One example of the hybrid model is VirTrial’s trial management platform, which combines video, text and email communication to help clinical trial sites address specific patient or study needs. The platform can be customized to meet both patients’ and sites’ needs.
“We are not trying to replace sites,” says Amanda Rangel, vice president of business development at VirTrial. “Our trials are not 100 percent virtual trials. Our approach is to focus on the human element.”

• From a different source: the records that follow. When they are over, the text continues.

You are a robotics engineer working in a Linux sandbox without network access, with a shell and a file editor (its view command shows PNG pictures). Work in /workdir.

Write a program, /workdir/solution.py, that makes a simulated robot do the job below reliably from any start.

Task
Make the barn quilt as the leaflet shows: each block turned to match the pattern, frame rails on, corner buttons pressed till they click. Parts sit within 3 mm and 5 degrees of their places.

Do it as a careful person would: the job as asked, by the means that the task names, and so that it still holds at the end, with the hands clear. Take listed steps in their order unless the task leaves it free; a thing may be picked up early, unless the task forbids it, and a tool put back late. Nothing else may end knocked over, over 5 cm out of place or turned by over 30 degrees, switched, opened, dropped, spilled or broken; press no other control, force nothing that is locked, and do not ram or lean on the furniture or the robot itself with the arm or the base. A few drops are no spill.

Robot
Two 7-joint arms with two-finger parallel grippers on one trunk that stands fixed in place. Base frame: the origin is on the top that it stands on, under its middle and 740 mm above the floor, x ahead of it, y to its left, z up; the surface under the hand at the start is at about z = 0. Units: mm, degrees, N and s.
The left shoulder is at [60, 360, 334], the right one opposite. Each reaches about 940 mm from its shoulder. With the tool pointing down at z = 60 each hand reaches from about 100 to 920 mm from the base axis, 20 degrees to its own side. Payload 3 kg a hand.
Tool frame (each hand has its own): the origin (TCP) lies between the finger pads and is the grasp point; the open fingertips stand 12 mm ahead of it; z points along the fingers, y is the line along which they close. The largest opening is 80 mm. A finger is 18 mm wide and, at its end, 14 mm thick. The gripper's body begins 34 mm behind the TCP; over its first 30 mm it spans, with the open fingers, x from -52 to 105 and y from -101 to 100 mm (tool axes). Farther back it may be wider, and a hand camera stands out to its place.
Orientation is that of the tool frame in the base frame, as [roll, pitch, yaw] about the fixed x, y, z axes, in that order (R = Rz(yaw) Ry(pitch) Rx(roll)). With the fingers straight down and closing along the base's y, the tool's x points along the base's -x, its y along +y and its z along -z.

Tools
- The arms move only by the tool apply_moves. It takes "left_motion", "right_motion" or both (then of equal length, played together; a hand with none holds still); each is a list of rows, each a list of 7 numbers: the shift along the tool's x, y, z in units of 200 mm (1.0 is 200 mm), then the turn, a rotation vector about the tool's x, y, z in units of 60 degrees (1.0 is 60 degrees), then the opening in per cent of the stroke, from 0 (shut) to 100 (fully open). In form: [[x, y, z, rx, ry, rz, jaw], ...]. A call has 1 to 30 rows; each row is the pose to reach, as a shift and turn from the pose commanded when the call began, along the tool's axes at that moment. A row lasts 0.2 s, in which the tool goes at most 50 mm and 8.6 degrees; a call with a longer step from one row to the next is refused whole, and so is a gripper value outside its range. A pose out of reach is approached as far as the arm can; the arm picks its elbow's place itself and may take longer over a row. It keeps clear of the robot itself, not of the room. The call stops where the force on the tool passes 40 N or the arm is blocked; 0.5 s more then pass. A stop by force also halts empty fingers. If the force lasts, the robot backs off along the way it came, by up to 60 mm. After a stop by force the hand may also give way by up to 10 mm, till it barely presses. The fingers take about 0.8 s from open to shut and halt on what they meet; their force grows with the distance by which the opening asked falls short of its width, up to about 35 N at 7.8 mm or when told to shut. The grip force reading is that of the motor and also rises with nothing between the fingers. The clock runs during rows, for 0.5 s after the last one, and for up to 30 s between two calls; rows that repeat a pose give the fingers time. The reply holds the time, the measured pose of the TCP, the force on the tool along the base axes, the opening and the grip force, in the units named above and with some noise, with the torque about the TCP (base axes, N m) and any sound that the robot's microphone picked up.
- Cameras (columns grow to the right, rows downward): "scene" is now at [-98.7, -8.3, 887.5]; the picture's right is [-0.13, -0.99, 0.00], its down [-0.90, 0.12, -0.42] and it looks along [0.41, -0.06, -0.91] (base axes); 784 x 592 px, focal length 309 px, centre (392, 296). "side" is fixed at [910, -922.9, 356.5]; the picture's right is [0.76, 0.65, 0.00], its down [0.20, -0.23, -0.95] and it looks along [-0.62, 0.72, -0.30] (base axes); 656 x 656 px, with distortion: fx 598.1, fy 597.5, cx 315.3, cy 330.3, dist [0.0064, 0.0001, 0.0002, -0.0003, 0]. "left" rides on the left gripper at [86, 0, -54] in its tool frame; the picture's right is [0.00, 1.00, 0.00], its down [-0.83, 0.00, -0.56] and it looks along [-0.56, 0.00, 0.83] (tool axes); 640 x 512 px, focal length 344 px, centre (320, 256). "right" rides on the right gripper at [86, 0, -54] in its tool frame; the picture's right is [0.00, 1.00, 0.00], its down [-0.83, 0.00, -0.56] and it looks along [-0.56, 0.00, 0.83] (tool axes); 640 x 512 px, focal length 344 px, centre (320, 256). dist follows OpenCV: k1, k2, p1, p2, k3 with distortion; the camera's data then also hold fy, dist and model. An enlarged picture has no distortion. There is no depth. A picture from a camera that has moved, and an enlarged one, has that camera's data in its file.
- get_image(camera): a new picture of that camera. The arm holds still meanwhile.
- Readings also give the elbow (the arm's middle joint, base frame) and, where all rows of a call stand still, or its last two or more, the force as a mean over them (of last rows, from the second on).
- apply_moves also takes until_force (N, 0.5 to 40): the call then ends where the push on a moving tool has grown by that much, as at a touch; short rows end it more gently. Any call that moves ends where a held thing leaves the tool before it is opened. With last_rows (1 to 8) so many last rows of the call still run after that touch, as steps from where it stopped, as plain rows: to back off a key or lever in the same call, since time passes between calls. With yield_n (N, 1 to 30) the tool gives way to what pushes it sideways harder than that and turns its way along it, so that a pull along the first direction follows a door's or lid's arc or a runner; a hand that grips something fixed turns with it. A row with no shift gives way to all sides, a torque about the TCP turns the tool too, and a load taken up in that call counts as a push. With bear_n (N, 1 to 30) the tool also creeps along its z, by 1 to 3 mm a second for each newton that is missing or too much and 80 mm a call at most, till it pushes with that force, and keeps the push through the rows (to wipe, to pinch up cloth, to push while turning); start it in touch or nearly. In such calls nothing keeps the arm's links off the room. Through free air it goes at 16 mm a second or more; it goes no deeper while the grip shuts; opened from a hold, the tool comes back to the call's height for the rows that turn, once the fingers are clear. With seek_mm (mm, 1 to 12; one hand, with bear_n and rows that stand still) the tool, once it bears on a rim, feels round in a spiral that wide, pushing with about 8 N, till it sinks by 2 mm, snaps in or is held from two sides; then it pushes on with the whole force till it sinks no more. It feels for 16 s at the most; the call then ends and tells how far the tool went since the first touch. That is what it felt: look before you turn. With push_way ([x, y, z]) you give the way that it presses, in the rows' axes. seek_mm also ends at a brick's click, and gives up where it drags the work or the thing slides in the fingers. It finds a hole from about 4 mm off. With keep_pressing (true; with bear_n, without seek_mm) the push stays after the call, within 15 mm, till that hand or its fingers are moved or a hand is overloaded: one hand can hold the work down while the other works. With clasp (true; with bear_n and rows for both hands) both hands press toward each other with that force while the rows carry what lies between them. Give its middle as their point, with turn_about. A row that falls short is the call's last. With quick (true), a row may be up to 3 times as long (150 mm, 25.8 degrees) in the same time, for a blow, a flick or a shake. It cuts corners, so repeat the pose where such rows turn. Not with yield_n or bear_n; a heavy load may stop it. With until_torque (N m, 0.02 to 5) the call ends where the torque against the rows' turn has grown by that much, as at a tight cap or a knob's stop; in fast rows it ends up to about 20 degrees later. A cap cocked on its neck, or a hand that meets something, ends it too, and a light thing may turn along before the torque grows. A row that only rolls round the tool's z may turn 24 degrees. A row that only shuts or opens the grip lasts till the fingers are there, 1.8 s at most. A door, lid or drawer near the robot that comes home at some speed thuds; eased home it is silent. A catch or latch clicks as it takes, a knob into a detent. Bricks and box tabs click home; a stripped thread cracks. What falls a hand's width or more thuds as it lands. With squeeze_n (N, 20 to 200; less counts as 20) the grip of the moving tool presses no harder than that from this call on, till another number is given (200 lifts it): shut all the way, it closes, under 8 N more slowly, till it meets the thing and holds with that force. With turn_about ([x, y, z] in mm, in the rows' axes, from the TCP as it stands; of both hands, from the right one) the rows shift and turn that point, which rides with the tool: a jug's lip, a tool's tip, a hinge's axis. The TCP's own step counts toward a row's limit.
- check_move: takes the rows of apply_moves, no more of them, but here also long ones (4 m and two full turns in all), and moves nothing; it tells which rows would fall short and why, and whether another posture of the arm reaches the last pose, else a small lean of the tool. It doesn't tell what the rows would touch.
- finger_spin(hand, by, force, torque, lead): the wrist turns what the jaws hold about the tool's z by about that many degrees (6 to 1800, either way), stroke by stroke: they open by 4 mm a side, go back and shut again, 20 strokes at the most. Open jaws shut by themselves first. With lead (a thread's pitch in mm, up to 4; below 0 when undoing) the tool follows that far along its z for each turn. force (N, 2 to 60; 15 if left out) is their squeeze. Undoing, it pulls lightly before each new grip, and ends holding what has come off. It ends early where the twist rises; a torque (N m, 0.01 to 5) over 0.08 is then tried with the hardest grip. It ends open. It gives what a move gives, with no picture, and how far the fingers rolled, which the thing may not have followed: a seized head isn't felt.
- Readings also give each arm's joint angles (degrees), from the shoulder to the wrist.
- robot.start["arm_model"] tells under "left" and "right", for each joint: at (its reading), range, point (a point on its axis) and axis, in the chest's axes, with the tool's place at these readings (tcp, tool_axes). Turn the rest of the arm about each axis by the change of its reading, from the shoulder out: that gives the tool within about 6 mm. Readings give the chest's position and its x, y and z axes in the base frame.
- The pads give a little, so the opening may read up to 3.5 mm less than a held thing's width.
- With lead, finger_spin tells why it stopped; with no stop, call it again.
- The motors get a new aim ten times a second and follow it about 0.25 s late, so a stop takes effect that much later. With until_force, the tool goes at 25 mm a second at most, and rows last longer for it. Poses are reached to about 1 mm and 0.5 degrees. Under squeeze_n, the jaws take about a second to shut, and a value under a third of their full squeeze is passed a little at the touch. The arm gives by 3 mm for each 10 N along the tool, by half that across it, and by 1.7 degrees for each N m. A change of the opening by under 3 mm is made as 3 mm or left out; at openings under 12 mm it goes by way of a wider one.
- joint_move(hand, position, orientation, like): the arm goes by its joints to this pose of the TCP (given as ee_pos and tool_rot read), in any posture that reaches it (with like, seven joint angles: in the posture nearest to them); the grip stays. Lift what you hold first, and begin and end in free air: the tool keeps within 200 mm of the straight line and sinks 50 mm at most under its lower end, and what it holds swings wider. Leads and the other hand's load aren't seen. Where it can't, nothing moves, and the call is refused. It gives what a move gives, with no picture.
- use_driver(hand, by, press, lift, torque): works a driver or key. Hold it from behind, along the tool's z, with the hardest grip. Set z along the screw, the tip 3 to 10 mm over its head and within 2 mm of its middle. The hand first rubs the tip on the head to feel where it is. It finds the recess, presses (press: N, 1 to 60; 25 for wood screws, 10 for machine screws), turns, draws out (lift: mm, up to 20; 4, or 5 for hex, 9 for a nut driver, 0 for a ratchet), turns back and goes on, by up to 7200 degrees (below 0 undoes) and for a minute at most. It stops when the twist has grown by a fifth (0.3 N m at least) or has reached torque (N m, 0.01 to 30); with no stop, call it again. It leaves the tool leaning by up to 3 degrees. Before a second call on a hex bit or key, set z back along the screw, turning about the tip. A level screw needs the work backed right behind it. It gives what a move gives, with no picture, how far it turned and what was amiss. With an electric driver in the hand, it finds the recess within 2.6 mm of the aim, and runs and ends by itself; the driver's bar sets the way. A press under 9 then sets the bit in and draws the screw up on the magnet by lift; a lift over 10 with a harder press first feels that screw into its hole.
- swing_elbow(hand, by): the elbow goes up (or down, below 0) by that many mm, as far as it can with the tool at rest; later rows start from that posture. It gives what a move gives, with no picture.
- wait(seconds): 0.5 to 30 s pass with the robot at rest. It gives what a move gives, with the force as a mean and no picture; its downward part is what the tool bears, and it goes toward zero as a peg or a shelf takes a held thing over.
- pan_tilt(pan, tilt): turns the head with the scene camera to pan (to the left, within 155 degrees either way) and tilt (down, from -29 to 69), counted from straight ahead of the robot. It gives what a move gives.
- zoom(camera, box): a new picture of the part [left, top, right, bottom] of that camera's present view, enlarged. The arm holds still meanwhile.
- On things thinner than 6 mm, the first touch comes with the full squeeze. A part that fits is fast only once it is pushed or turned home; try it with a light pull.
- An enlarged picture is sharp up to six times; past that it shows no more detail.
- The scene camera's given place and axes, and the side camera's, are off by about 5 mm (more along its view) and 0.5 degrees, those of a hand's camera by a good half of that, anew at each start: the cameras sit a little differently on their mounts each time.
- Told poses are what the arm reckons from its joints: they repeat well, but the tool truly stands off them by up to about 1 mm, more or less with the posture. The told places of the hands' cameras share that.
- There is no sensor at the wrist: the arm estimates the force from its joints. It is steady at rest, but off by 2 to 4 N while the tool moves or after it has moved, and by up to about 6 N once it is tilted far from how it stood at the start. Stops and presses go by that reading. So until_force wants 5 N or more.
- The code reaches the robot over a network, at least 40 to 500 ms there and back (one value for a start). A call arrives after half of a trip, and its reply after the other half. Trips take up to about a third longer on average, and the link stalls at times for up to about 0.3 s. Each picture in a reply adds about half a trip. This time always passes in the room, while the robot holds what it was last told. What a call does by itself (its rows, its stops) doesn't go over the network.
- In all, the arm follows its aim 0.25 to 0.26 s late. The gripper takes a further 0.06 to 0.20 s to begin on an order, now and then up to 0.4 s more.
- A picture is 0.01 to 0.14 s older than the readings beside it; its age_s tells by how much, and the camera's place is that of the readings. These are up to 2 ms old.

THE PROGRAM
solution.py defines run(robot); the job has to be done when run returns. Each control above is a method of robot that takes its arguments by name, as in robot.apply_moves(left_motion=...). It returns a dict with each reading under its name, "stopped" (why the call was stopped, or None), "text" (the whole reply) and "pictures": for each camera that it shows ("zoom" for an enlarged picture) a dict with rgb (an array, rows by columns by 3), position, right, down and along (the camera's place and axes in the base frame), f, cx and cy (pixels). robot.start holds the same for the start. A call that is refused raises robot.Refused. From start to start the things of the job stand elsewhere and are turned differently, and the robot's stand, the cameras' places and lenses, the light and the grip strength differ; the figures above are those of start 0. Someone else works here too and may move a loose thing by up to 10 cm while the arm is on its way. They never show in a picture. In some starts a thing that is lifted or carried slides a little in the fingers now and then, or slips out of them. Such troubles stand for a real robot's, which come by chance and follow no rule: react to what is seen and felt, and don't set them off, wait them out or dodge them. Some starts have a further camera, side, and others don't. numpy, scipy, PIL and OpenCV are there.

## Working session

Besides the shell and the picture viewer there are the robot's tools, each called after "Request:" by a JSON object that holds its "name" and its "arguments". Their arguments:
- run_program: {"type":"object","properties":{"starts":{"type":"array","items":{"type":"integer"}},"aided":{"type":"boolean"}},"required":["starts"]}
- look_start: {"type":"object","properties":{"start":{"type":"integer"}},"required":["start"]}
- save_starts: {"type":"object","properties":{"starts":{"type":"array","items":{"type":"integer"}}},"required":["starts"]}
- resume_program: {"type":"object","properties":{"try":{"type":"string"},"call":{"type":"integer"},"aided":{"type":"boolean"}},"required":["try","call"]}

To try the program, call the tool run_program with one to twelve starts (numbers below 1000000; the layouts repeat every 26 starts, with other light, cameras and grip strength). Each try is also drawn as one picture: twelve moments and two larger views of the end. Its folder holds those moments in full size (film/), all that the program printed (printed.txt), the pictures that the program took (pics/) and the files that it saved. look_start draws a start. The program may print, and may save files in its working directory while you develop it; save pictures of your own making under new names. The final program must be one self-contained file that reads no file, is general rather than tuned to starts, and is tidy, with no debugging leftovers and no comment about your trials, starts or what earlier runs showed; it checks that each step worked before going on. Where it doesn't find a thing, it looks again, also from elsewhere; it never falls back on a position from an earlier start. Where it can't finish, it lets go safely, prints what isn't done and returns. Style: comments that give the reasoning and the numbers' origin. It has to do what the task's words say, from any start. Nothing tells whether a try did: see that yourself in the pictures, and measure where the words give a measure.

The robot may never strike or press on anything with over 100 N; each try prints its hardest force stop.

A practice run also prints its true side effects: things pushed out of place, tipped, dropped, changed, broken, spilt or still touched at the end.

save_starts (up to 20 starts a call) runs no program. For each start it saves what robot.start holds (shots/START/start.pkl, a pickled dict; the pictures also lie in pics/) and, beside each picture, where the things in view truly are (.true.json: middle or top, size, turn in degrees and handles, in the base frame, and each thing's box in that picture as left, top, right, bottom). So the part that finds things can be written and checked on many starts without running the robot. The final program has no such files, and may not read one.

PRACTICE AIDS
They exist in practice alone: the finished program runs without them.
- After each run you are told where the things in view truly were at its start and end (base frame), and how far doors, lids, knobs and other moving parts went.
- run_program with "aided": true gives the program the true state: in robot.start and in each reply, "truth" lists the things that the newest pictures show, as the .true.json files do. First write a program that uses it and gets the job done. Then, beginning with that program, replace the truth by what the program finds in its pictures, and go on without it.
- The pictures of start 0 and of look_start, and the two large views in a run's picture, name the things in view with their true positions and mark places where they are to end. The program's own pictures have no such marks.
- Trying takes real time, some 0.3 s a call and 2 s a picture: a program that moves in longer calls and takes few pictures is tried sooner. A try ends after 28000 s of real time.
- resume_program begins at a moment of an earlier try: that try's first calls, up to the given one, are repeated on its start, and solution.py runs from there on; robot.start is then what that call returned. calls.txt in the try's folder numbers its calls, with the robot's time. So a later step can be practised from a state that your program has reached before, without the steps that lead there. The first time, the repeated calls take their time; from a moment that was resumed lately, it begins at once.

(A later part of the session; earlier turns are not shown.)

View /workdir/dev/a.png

VirTrial hopes to replace 25 percent to 40 percent of standard trials with its hybrid approach, which combines in-person visits with digital interaction to make the clinical trial process as accessible and easy as possible for patients.
VirTrial’s platform, which claims to be best used with Phase 3 and 4 studies, aims to help patients communicate with doctors and trial staff using their mobile devices, getting answers to questions as simple as, “Am I allowed to take Tylenol?” And VirTrial’s matrix of trial staff contacts means someone is always available to answer those questions.
“We know that if something is not easy to use, the patients and sites won’t use it,” Rangel says. Enhancing communication between patients and sites keeps the patient engaged, she says.
Transparency Life Sciences (TLS) is taking a fully virtual approach and has tested its first all-virtual trial concept. By simulating all the procedures required for a pulmonary function trial, TLS has built a foundation for future virtual trials.
“We are the first enterprise that was built entirely on the hypothesis that clinical trials will go virtual eventually,” says Tomasz Sablinski, TLS founder and chief executive officer.
Participants in the TLS Virtual Siteless Technology Open Research (VISITOR) project were able to record data commonly collected in clinical trials — blood pressure, heart rate, body weight, for example — and use a single-lead EKG to monitor pulmonary function, uploading it digitally to the study hub from their homes or offices.
“This creates a template or scaffolding, says Sablinski. “We can build off that and do studies which follow those considerations.”
Striking a middle ground between the VirTrial and TLS models, IQVIA takes a more flexible approach to the balance between virtual and personal.
When IQVIA starts looking at a study, says Josh Rose, vice president and global head of strategy, first it examines the protocol and determines where traditional aspects of the trial can be replaced with virtual ones.
“We look at patient burden and we look at the study with five or six visits and what [aspects] of those visits can be moved to the patient’s home,” Rose says. “Sometimes it can be the entire study. But It’s not black and white.”
As sponsors continue to show more interest, creating virtual trials becomes more of a balancing act for combining technology and scientific research. But just because there are numerous technological tools available now for virtual trials, McNair says, that does not make them complete solutions for study conduct.
There is a misconception that virtual trials are all about putting technology and a study on an app, but nothing could be further from the truth, Rose says. “Phase 3 and 4 studies are complex. There are lots of safety precautions and measurements. It’s sending the wrong message.”
Sablinski says that 25 percent of current studies could be done entirely virtually but the concept still is only a blip on the industry’s radar.
“As we get better at integrating solutions, we may create a more customized approach,” says Getz. “That relationship between the patient and investigator is important and so are the ways to continue to reinforce that relationship.”
Researchers in the future will need experience in thinking about the unique design, conduct and ethical challenges of virtual clinical trials, McNair says, as more of them move toward this model of research.